2. The facts of this case are not in dispute. Shortly stated, they are as follows. By virtue of a lease dated October 30, 1939, the defendants obtained a lease of the disputed lands from the plaintiff for a period of 10 years, expiring on October 30, 1949. The lands in dispute have been found to lie within two miles of the limits of Poona Municipality. The landlord gave notice on October 22, 1948, terminating the tenancy as from October 30, 1949. As the defendants did not vacate the land, in terms of the notice aforesaid, the plaintiff instituted the suit for ejectment in the Court of the Civil Judge, Junior Division, at Poona in Civil Suit No. 86 of 1950. The Act of 1939 became law on March 27, 1940, but the Act was applied to Poona area with effect from April 11, 1946. Under s. 3 of the Act, a tenant shall be deemed to be a 'protected tenant' in respect of any land if he has held such land continuously for a period of not less than six years immediately preceding either the first day of January, 1938, or the first day of January, 1945, (added by the Amending Act of 1946) and has cultivated such land personally during the aforesaid period.
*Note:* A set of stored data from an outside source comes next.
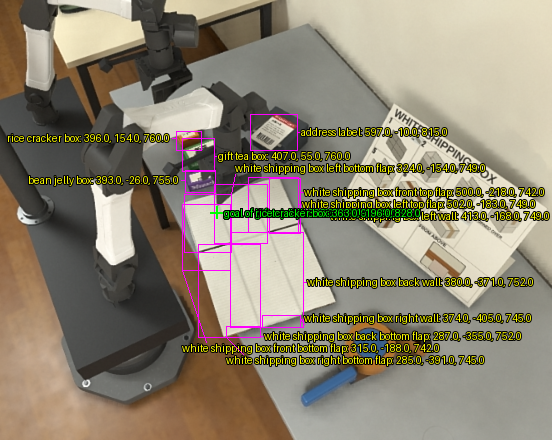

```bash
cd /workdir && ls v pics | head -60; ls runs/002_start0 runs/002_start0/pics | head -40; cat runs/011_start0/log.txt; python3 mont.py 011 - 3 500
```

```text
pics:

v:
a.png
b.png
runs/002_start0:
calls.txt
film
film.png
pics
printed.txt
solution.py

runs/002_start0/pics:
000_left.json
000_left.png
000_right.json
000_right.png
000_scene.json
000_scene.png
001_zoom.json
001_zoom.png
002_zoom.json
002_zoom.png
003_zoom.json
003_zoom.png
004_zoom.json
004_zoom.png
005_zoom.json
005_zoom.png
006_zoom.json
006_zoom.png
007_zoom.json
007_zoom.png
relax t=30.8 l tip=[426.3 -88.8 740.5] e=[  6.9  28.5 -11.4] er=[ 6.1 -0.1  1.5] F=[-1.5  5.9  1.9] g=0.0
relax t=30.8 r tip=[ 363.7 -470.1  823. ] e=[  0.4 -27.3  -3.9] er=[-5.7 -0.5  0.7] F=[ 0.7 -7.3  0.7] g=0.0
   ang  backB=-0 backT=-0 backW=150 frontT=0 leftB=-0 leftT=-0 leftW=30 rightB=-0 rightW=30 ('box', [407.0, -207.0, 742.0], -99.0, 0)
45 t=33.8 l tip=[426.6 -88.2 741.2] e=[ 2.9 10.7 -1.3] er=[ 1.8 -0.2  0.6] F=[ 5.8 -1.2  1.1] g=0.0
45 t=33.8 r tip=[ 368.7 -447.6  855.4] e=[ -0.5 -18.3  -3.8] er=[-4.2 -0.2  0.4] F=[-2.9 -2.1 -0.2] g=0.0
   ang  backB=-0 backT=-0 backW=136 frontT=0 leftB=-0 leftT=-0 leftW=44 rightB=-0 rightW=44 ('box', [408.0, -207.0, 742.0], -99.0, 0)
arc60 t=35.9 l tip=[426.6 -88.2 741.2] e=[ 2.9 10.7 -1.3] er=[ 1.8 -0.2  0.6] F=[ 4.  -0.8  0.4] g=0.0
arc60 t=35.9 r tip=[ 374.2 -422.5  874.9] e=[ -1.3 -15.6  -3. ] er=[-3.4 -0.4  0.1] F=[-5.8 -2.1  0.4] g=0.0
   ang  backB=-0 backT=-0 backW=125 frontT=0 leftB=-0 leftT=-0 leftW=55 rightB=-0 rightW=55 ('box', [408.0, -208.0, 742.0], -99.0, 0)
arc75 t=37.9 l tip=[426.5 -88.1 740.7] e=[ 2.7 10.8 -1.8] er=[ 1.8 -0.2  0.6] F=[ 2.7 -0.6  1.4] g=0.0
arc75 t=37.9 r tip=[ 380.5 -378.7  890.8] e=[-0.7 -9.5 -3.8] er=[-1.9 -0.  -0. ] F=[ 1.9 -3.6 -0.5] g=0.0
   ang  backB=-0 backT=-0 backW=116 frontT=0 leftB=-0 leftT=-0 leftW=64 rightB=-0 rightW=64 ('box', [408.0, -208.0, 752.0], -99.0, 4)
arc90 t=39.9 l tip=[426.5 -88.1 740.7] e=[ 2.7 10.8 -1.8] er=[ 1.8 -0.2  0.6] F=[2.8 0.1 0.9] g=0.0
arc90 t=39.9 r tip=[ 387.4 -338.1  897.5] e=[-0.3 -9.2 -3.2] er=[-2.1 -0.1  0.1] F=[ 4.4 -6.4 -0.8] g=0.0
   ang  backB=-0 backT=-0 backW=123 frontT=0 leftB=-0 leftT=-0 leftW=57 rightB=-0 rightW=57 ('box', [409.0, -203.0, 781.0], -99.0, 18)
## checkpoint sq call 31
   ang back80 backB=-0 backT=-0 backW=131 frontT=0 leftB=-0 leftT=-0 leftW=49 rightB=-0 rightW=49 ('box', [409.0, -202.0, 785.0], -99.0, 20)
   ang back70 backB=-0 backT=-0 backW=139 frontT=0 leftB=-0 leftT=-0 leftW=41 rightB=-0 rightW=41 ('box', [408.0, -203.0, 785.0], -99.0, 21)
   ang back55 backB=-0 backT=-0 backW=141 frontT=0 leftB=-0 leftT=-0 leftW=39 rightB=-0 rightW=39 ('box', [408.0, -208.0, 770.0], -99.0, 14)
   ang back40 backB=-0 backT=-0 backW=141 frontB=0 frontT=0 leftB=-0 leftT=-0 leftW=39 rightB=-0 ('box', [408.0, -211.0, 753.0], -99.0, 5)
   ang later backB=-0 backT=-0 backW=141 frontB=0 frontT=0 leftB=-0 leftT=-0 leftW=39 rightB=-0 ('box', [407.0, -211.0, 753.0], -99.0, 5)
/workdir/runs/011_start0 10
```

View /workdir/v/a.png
It is not disputed that the defendants-appellants became entitled to the status of 'protected tenants' as a result of the operation of the Act, as amended by the Bombay Tenancy (Amendment) Act, 1946 (Bombay Act XXVI of 1946), and under s. 3A(1) the defendants were deemed to be 'protected tenants' under the Act and their rights as such were recorded in the Record of Rights. Sections 3 and 3A(1), aforesaid, are set out below :-
'3. A tenant shall be deemed to be a protected tenant in respect of any land if
(a) he has held such land continuously for a period of not less than six years immediately preceding either
(i) the first day of January 1938 or
(ii) the first day of January 1945 and
(b) has cultivated such land personally during the aforesaid period.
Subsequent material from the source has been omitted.